A new analysis from Anthropic shows that AI is fundamentally changing the landscape of cyber threats by enabling less skilled attackers to perform complex, post-intrusion activities, thereby undermining traditional threat assessment methods.

Anthropic examined 832 accounts banned for malicious activity between March 2025 and March 2026, mapping their techniques onto the MITRE ATT&CK framework. The findings reveal that AI is increasingly used to automate attack preparation, such as malware creation, with 67.3% of actors employing AI for this purpose. More concerning is the rise in AI-assisted lateral movement and account discovery activities, which increased significantly over the year, with the share of medium-risk or higher actors jumping from 33% to 56%.

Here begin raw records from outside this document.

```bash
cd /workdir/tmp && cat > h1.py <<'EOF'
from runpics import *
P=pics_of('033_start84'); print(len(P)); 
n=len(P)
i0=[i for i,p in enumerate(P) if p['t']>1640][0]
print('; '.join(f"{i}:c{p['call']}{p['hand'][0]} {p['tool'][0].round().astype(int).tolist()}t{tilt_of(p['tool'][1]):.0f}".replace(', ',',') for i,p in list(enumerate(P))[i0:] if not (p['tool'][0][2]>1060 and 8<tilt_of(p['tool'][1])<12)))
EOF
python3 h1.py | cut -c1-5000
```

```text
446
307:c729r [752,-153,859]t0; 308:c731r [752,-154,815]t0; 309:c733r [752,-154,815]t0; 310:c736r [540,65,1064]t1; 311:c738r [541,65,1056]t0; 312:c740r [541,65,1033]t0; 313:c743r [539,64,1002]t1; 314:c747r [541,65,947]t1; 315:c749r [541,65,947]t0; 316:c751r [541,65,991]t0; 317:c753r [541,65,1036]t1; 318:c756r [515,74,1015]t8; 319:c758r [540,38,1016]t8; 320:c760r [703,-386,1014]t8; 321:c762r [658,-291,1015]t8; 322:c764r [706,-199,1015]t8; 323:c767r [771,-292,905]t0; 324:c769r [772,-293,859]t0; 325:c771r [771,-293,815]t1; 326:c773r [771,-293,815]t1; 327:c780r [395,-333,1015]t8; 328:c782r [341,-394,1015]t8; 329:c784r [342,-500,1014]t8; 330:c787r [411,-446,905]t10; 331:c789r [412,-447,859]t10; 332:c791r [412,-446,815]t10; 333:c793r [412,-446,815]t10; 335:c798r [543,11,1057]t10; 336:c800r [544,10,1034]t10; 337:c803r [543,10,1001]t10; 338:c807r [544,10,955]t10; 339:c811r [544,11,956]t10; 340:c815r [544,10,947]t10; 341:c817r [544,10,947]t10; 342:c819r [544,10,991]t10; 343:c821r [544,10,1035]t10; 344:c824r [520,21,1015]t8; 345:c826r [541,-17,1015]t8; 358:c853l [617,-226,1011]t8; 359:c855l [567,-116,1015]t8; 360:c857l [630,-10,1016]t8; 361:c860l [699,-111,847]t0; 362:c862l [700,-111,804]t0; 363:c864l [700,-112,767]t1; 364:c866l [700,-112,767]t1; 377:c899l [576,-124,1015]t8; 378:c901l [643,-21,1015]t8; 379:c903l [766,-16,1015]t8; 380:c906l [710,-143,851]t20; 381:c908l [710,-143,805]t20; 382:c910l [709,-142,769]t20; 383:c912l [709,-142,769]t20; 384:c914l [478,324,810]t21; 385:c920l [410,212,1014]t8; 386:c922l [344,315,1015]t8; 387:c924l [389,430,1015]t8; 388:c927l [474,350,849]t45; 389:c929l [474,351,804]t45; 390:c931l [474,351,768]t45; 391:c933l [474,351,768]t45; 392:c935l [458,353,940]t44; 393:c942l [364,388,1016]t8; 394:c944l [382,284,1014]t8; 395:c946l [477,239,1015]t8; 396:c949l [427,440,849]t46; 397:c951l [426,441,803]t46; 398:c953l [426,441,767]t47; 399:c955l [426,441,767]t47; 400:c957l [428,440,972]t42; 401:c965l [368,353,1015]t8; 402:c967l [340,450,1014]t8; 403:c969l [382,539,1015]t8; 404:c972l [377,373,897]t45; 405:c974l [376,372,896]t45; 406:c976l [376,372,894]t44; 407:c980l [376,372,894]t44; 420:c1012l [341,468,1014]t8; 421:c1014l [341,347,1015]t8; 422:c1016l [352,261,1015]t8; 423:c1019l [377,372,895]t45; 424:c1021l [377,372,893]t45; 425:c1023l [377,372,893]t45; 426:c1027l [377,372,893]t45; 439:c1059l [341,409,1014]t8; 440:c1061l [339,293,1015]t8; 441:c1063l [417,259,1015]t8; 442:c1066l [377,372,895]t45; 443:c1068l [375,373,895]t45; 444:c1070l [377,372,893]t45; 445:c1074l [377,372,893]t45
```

Furthermore, the report indicates that AI’s role has shifted from initial access techniques like phishing toward deeper, post-compromise activities. These tasks, traditionally requiring high skill levels, are now performed by less sophisticated actors using AI, leading to a democratization of advanced attack capabilities. This development challenges the longstanding assumption that only highly skilled actors can carry out complex intrusions.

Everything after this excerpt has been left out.